The Batagaika crater reaches a maximum width of almost one kilometer at a depth of about 100 meters. The land in this area began to subside around the 1960s when a dense forest covering the area was cut down, resulting in the permafrost being more exposed to the sun’s rays.
Over the years, some flooding would have further favored the enlargement of the depression, with the formation of a highly unstable rim with continuous landslides and the falling of material inside the crater. These phenomena caused the crater to continue to expand, and at a relative rate, also due to the increase in the average temperature in Siberia.
According to the data collected and compared with historical series, many areas of Russia are more affected by the effects of climate change than others, with temperatures rising about 2.5 times faster than the rest of the world.
The rise in temperature is causing the permafrost, which covers about 65 percent of the entire country, to thaw. The process leads to the production of enormous amounts of methane and carbon dioxide, which are bound in the soil and thus contribute to the greenhouse effect and worsen its consequences.

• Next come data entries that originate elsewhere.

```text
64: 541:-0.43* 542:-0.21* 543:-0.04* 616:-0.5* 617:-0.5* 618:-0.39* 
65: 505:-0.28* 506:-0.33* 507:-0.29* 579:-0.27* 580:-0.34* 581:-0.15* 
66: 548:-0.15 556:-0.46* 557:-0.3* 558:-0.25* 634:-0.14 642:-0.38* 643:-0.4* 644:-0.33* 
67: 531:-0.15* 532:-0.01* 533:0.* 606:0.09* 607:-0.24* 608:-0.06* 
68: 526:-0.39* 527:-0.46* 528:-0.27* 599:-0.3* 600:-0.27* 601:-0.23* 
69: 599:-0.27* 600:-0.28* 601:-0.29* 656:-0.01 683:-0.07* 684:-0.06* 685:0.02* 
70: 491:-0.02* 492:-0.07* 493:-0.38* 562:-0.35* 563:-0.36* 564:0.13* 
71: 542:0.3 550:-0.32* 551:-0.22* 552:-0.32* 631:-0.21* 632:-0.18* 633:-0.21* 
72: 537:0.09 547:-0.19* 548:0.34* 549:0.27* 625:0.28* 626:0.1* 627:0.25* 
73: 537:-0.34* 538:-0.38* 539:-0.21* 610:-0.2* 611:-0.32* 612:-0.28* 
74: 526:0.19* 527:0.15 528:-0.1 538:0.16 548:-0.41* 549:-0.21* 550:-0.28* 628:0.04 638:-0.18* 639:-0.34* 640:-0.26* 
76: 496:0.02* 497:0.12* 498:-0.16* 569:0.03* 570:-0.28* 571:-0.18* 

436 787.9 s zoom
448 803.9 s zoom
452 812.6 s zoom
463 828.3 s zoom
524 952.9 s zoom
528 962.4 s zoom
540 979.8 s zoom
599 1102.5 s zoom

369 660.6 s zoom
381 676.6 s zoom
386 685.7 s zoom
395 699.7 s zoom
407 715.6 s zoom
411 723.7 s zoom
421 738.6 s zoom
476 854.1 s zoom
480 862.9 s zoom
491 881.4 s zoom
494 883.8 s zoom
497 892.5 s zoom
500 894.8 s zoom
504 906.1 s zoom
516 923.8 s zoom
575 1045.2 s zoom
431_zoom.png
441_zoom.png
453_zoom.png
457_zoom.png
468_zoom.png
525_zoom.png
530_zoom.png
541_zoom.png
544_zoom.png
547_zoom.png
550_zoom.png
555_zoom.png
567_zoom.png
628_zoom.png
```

Nikia Tananayev, who works at the Melnikov Permafrost Institute in Yakutsk, capital of Russia’s Sakha-Yakutia Republic, told Portal: “In the future, as temperatures rise due to human activities, we will see more and more megadepressions until all permafrost is gone.” The phenomenon is already underway and has been one of the causes of the great fires in Siberia in recent years and the instability of the ground on which camps and cities have been built over the centuries.